Financial resilience is the hottest of hot topics in local government, and for good reason. The sector has weathered funding cuts for the best part of a decade and, combined with year-on-year increases in many demand-led services, the strain is showing in many local authorities. A section 114 notice at Northamptonshire CC is only the most visible sign of that financial strain.
Understanding the financial position of local authorities – individually and collectively – is not an easy task.
To get a better understanding requires going through every council’s annual statement of accounts.
Our analysis looks at usable revenue reserves which includes the general fund balance and earmarked reserves. We have excluded housing revenue account reserves and schools’ balances.
The real surprise for us in the 2018-19 accounts is that overall usable revenue reserves for top-tier authorities increased in aggregate by 4.53%, reversing the decline in reserves seen over the past two years. In contrast, usable revenue reserves fell by 2.88% in 2015-16 and by 8.22% in 2016-17. We had fully expected this trend to continue as financial pressures on local authorities intensified.

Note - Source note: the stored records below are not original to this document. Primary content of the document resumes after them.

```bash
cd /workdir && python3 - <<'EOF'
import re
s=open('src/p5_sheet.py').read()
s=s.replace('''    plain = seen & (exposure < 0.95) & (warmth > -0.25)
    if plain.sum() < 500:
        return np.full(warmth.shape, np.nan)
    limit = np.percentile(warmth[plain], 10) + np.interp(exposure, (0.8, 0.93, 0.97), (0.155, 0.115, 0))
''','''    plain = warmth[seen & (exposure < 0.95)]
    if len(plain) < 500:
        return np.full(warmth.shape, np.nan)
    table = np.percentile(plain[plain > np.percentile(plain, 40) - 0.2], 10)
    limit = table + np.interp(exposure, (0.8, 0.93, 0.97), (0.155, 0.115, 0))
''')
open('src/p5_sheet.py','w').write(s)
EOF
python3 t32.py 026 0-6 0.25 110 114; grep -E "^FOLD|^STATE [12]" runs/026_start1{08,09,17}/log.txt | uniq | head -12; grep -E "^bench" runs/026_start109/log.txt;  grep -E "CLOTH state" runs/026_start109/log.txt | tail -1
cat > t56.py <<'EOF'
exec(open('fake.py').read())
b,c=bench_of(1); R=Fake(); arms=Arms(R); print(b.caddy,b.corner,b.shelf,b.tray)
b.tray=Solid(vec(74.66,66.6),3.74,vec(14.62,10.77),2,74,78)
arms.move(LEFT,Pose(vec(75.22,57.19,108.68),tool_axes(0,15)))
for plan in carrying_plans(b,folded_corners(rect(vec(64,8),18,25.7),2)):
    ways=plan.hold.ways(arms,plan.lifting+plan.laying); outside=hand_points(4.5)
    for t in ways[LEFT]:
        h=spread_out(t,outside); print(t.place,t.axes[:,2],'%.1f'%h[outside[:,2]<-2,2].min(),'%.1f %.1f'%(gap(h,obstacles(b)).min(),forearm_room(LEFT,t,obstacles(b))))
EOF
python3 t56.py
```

One interpretation of this net increase in usable reserves is that the sector’s financial health is starting to stabilise. However, a more nuanced definition of financial health ought to be that every authority has sufficient funding to set a balanced budget and to deliver its statutory duties. And on that measure, there are still some very serious concerns.
More than a third of top-tier councils (54 out of 149 we had data for) experienced a fall in their usable revenue reserves. Some of these reductions were significant: at least three authorities had falls of more than 10% compared to the previous year. The four authorities with the lowest usable reserves (relative to net revenue expenditure) had reductions in reserves, as did 20 authorities in the bottom quartile. Some of these councils will be struggling to manage or contain their financial pressures, and this is where there is still a very high risk of financial failure.
As we found in our previous research, there continues to be a significant disparity in the level of reserves at the extremes: whilst two authorities have more than a year’s net revenue expenditure in their reserves, 14 authorities have less than two months’ worth of net revenue expenditure.
At the class level, the pattern is little changed from last year: of top-tier councils, shire counties have the lowest level of reserves relative to net revenue expenditure (30%), and inner London boroughs the highest (58%). The lower level of reserves in counties possibly reflects the greater financial pressure that they are under from social care, both in terms of the growth in demand and the share of counties’ budgets. Nevertheless, with the exception of inner London, usable reserves have grown over the last year in each class of top-tier authority.
Inner London is an interesting case. Its levels of usable reserves are very high relative to net revenue expenditure compared other top-tier councils. While some councils have very high reserve levels there have been some very large reductions in some individual boroughs in 2017-18, and overall inner London is the only class to report aggregate reductions in reserves. It is not known if this was planned use of earmarked reserves, or balances to support the budget. The largest reduction was at Kensington & Chelsea RBC, due to its response to the Grenfell Tower tragedy. Whilst Kensington & Chelsea’s level of reserves has enabled the council to absorb the additional costs, it does show authorities with lower levels of reserves may struggle if they are ever faced with an unanticipated event resulting in a significant financial shock.
Given the overall scale of reserves in inner London boroughs, there is no immediate financial threat to any of these authorities.
The story for districts is quite different. As a class, they have much higher levels of reserves, they had the largest aggregate increase in reserves, and most districts are increasing their reserves.
Despite having the highest decreases in core spending power, the returns from retained business rates have been significant for many districts as have returns from the new homes bonus. We know that many district councils are very worried about potential changes in funding in 2020-21, including a baseline reset and changes to the new homes bonus, and might be hoarding resources in anticipation of a reduction in their share of funding.
One worrying aspect of our analysis, though, is that those districts with low levels of reserves are more likely to have reported reductions in 2017-18. This is a different picture from the top-tier, where reductions were more evenly distributed. It suggests districts receiving little from business rates and new homes bonus are struggling. These are typically areas with higher levels of deprivation, lower taxbases and less growth. This is a real risk area for the future.
While there has been a stabilisation in the level of usable reserves, both nationally and in each class of authority, there continue to be serious concerns at the extremes where some authorities have very low – and reducing – levels of usable reserves on which to fall back on.
The government might dismiss one section 114 notice as an outlier. However, this data shows that the financial stresses are more widespread.